Россия и мусульманский мир № 6 / 2015 - Коллектив авторов 4 стр.


Скарантино и Пиччинини называют акты речи, такие как команды, советы, запрещения, инструкции, разрешения, предположения, настояния, предупреждения, согласия, гарантии, приглашения, обещания, извинения, поздравления, приветствия и многие другие, которые передают информацию, но не ставят целью что-то обрисовать.

Они также обращаются к оценке суждений, которые являются информацией, но в то же время не могут быть признаны в качестве безусловной истины. К их числу можно отнести следующее суждение: «В универсуме повсюду существует жизнь». Это гипотетическая информация о том, что повсюду в универсуме мы можем обнаружить жизнь. Мы знаем, что это суждение не имеет реального подтверждения. Однако это будет информацией, если даже мы знаем, что жизнь не существует во всех частях универсума.

Требовать от ненатуральной информации, чтобы она была истинной, считают авторы, значит не позволять нам понимать недекларативные акты речи как имеющие что-то с передачей информации.

Аналогичные выводы можно сделать и в итоге использования понятия «информация» в компьютерной науке. Компьютеры оперируют данными на основе инструкций. Данные и инструкции, которыми манипулируют компьютеры, внутренне идентичны, хотя играют разную роль. Данные имеют семантический контент. Компьютерные инструкции также интерпретируются семантически. Но инструкции не истинны и не ложны.

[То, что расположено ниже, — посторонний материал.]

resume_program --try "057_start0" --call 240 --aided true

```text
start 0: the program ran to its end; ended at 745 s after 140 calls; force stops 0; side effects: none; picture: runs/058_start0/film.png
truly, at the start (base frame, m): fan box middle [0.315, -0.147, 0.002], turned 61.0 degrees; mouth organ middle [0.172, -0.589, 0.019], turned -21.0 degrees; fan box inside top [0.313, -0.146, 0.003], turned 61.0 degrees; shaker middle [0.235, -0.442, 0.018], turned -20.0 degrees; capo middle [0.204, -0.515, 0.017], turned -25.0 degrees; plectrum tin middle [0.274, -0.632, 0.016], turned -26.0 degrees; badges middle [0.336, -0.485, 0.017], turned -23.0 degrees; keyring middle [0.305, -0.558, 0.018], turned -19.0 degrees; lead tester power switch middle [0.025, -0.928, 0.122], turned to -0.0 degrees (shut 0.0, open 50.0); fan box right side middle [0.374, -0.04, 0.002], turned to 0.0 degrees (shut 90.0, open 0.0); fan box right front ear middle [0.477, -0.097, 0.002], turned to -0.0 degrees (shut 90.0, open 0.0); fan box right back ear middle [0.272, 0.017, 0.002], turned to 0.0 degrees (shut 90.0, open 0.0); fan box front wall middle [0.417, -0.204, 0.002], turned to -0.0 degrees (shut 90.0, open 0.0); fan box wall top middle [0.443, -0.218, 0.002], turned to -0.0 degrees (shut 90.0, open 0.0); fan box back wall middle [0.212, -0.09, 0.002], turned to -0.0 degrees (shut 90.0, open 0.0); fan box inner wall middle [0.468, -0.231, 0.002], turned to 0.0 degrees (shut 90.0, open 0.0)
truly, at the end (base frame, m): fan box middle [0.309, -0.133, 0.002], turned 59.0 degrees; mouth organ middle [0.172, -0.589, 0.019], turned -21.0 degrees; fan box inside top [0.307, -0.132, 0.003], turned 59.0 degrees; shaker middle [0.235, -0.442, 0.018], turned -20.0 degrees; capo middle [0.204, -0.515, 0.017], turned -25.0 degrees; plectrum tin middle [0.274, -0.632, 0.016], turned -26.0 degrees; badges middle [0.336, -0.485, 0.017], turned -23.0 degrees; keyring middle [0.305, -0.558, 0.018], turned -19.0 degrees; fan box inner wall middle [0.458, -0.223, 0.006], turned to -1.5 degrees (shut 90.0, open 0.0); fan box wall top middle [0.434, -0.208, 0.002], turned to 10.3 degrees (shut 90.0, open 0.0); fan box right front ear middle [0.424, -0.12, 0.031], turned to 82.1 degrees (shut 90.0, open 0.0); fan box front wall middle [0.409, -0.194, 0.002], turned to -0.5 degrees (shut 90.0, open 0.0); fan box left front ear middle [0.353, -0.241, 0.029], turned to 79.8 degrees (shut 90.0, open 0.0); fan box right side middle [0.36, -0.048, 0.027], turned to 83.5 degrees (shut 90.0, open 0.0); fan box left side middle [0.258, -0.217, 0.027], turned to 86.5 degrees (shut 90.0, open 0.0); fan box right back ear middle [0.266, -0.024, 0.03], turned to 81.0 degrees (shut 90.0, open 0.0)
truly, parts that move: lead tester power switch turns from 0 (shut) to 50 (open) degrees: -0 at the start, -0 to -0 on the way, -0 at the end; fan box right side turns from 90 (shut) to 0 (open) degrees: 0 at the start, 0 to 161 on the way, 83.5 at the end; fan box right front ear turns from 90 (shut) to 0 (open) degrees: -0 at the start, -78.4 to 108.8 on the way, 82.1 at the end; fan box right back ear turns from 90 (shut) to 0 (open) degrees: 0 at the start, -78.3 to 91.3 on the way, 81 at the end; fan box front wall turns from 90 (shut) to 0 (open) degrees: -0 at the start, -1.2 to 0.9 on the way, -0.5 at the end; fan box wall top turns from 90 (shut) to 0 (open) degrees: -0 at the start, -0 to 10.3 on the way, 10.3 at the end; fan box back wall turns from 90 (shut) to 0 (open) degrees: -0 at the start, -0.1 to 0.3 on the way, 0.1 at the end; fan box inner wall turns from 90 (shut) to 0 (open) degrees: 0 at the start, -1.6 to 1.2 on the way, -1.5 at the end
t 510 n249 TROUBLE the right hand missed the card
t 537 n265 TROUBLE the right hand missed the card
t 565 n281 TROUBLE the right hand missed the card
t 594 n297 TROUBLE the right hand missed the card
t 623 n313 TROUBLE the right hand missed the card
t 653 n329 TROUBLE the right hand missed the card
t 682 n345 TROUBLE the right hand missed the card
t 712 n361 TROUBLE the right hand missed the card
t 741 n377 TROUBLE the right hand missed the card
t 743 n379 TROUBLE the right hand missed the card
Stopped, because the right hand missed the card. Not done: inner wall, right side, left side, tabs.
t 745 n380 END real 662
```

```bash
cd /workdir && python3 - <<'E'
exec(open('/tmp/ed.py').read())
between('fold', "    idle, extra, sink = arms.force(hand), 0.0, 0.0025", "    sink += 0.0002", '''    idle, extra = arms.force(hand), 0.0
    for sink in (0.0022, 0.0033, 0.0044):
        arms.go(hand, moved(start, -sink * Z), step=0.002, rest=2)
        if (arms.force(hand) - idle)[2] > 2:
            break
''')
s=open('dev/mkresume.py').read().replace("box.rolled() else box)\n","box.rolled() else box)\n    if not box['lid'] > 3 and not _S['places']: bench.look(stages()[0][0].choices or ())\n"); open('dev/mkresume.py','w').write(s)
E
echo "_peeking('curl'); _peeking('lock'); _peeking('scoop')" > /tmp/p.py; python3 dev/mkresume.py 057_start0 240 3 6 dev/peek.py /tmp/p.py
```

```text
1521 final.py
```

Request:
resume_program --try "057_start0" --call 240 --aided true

Таким образом, понятие «информации» охватывает различные формы семантического контента, которые могут быть истинными, ложными, а также не истинными и не ложными. Это и позволяет авторам относить к информации ложные данные и ложные декларативные заявления. Но это коренным образом видоизменяет всю гносеологическую ситуацию.

Возникает вопрос: почему философы, начиная со времен Античности, говорили о сакральности истины? Как оказывается, информационное общество, превращая информацию в универсальную среду жизни, принятия решений и массового поведения, уравнивает натуральную и ненатуральную информацию.

Происходит десакрализация истины. Приоритет и сакральность истины естественным образом начинают вытесняться из массового сознания, замещаясь достоверностью отправления и получения данных информации.

Приоритет приобретает не истина содержания информации, а эффект воздействия независимо от того, как она оценивается с точки зрения истинности содержания.

Происходит формирование качественно новой духовной среды, реагирующей на получаемый информационный посыл. Соответственно происходит формирование специфических качеств массового сознания, однозначно реагирующего на информационные сигналы, их содержание без какой-либо оценки с позиций истины и не-истины.

Возникает плюральный субъект, обладающий однородными качествами информационных реакций и массового поведения. Поведение субъекта управляется информацией, которая, как правило, не поддается оценкам, соответствующим критерием истины и не-истины.

Принимая облегченное и не требующее критического самоопределения информационное управление всеми формами личного поведения, индивид утрачивает то, что называлось «духовностью», личную идентичность, которая в своей основе видела совокупность универсальных нравственных и правовых принципов, объединенных двумя основными категориями – добра и справедливости. Поведение во всем многообразии жизненных ситуаций, их сложности и противоречивости, сталкивалось с внутренними духовными границами, переступить которые означало потерять самого себя как позитивную личность и уважение своего социального окружения.

Это то, что подпадает под понятие человечности, а значит, и взаимного отношения, независимо от этнических, национальных, социальных и культурных спецификаций.

Теперь ситуация начинает меняться. Поведение обретает ситуационный характер, информационная достоверность которого имеет приоритет по отношению к философским категориям добра и справедливости. Вместе с тем происходит постепенная деструкция оснований духовной коммуникации: если ослабевают универсальные нравственные и правовые ориентиры внутри личного самосознания, то формы коммуникации определяются изменяющимся характером жизненных ситуаций. Стоящие над ними универсальные нравственные и правовые ориентации воспринимаются как маниловщина и лицемерие.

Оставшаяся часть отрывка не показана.